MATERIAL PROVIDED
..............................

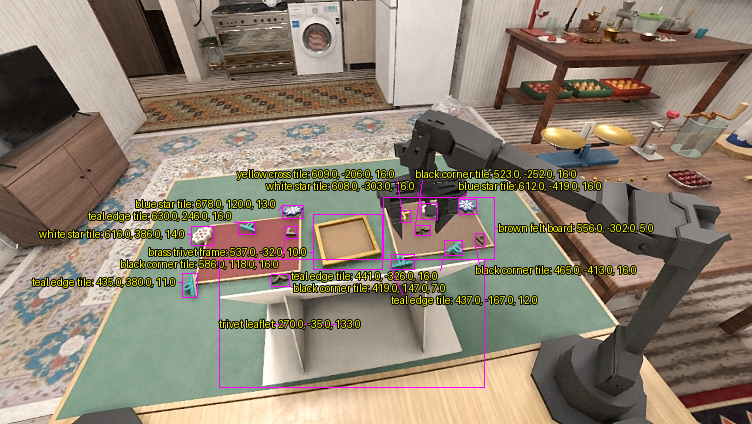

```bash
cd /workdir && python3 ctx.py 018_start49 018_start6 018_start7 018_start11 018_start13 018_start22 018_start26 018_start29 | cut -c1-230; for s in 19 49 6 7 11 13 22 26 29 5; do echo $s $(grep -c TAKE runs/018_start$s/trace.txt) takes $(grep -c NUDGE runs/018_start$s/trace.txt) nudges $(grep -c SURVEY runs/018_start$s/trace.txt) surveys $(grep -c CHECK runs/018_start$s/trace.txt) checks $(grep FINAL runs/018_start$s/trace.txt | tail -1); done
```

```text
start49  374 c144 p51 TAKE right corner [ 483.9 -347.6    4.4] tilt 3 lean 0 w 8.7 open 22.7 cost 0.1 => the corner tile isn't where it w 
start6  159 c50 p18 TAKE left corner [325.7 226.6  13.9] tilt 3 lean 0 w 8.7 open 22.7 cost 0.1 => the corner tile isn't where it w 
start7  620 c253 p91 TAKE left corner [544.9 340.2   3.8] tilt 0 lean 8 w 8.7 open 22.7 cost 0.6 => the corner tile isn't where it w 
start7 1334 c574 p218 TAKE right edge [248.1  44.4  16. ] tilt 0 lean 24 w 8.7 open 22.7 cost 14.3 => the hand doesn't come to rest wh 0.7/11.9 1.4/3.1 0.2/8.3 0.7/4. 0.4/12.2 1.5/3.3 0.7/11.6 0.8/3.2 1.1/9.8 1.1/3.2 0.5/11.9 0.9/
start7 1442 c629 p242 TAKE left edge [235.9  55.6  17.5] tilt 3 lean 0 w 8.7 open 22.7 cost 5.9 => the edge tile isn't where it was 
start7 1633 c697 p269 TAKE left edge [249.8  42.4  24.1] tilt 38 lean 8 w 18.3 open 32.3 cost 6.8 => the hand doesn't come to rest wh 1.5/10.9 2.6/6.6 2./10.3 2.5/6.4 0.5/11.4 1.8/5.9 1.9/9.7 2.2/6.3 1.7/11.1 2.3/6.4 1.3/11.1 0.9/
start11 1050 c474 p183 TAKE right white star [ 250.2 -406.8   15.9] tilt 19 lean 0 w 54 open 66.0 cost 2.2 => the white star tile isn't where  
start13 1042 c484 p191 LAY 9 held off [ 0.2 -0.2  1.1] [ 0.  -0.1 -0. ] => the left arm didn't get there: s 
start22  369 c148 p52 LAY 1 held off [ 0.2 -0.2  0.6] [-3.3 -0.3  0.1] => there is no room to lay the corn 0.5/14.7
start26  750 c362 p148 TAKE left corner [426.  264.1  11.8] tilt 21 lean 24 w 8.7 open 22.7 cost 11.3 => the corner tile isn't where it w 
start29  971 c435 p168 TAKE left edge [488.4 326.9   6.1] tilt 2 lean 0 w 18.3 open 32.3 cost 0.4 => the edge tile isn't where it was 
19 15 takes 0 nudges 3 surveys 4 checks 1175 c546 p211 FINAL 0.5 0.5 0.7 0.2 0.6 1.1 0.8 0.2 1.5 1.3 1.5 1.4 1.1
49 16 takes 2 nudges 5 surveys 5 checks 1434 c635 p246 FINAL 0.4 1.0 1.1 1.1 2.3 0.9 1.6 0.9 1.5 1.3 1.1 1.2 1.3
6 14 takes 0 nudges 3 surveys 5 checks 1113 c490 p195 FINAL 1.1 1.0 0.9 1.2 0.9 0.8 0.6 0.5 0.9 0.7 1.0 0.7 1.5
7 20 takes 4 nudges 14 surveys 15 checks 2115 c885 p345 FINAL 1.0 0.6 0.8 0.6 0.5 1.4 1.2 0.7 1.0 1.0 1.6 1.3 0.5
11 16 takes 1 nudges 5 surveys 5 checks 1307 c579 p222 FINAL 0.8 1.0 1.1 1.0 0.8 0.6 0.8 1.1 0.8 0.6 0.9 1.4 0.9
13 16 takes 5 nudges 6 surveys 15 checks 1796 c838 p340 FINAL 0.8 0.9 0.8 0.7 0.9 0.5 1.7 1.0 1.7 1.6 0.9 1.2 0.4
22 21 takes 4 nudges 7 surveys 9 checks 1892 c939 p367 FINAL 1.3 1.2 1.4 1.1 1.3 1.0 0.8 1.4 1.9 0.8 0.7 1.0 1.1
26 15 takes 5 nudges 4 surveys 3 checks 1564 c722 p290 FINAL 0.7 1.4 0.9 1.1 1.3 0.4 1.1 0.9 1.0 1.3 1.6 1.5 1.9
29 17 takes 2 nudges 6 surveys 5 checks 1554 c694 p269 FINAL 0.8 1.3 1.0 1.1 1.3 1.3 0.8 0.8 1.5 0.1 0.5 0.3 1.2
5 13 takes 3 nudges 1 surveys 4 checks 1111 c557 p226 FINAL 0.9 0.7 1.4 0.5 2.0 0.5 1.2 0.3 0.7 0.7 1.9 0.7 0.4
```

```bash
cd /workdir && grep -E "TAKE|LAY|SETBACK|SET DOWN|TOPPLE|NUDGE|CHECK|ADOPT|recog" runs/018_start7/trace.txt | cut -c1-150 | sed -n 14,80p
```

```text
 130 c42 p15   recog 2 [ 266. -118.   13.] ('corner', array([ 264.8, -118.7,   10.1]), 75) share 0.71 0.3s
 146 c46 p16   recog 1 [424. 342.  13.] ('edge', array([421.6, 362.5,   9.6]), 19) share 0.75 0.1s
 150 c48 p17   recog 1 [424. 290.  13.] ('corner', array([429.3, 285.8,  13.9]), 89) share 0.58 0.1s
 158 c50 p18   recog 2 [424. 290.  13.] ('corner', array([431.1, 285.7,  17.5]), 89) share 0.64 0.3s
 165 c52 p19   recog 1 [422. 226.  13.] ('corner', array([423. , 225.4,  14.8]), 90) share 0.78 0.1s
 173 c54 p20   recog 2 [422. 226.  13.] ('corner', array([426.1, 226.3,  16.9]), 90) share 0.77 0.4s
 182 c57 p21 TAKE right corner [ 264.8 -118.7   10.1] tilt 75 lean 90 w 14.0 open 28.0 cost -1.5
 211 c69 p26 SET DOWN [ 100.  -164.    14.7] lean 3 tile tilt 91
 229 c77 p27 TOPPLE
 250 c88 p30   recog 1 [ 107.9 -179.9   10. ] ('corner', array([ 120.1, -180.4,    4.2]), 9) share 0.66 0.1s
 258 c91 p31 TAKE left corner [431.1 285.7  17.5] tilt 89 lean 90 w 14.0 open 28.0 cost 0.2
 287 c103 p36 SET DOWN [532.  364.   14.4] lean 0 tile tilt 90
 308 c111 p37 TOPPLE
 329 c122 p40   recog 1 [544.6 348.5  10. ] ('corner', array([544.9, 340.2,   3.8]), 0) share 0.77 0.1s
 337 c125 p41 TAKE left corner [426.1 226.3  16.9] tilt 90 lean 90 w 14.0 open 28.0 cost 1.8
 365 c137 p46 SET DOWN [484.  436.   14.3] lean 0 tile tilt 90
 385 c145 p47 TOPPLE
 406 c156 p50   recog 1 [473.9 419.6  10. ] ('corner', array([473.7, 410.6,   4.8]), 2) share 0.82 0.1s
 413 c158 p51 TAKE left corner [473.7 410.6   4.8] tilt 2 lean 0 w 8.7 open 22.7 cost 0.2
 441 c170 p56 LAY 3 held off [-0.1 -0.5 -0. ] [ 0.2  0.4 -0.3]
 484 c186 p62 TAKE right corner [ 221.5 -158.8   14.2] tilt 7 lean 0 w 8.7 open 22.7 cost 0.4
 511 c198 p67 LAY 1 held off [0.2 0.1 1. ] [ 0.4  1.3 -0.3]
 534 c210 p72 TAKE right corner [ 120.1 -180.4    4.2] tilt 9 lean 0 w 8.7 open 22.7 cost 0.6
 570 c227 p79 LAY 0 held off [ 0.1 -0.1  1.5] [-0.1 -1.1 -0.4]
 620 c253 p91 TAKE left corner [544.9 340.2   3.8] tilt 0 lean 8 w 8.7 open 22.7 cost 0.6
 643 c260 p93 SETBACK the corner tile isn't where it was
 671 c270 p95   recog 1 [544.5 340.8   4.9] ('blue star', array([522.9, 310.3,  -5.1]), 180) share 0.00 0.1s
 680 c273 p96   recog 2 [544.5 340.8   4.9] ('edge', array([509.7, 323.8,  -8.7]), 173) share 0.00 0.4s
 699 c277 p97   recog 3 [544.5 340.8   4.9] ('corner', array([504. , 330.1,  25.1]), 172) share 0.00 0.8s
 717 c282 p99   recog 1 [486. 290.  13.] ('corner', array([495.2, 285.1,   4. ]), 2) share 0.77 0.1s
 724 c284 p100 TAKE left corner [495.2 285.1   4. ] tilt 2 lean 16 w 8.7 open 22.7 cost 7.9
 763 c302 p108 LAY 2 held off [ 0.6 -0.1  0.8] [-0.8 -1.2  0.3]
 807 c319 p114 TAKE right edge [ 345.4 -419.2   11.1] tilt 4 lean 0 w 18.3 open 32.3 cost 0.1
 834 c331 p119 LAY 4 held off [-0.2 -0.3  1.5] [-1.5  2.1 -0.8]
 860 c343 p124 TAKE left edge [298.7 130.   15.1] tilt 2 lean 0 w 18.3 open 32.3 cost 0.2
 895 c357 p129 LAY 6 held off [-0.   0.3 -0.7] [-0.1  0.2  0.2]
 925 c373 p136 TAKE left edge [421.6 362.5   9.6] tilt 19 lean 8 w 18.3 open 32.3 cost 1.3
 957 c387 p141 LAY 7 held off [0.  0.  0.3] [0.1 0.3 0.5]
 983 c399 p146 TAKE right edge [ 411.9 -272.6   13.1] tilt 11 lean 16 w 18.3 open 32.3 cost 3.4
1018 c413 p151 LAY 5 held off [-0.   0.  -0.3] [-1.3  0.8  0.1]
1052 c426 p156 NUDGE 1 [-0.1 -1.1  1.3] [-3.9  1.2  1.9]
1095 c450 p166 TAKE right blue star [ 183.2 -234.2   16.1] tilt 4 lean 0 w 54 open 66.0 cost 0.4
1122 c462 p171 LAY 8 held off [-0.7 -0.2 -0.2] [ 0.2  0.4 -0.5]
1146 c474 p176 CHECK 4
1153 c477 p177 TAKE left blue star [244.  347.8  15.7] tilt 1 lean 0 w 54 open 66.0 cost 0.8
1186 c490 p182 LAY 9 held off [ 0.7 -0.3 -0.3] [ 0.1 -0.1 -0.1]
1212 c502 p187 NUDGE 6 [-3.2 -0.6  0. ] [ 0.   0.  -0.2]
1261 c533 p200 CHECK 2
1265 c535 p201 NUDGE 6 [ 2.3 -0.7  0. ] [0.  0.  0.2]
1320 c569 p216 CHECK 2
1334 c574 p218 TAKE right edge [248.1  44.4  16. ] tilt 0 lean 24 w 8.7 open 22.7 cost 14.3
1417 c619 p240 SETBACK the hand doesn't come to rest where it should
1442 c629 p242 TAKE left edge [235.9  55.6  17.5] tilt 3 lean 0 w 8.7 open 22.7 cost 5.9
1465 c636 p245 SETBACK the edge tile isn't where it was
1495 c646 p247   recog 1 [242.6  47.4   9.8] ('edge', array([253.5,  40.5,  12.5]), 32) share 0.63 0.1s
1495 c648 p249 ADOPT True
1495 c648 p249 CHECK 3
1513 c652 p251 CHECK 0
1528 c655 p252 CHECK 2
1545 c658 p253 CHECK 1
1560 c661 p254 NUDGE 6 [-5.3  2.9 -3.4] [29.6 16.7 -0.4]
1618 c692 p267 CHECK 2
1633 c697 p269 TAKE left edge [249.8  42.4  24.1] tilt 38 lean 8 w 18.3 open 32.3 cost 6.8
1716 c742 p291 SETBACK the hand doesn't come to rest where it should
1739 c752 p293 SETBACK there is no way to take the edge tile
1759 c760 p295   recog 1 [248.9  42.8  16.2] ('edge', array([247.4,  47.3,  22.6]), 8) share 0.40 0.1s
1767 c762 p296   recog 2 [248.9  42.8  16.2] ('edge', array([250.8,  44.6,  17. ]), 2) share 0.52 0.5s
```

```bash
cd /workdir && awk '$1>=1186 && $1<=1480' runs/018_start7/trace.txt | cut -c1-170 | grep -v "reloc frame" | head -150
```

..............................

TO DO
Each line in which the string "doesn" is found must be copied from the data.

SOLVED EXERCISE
start7 1334 c574 p218 TAKE right edge [248.1  44.4  16. ] tilt 0 lean 24 w 8.7 open 22.7 cost 14.3 => the hand doesn't come to rest wh 0.7/11.9 1.4/3.1 0.2/8.3 0.7/4. 0.4/12.2 1.5/3.3 0.7/11.6 0.8/3.2 1.1/9.8 1.1/3.2 0.5/11.9 0.9/
start7 1633 c697 p269 TAKE left edge [249.8  42.4  24.1] tilt 38 lean 8 w 18.3 open 32.3 cost 6.8 => the hand doesn't come to rest wh 1.5/10.9 2.6/6.6 2./10.3 2.5/6.4 0.5/11.4 1.8/5.9 1.9/9.7 2.2/6.3 1.7/11.1 2.3/6.4 1.3/11.1 0.9/
1417 c619 p240 SETBACK the hand doesn't come to rest where it should
1716 c742 p291 SETBACK the hand doesn't come to rest where it should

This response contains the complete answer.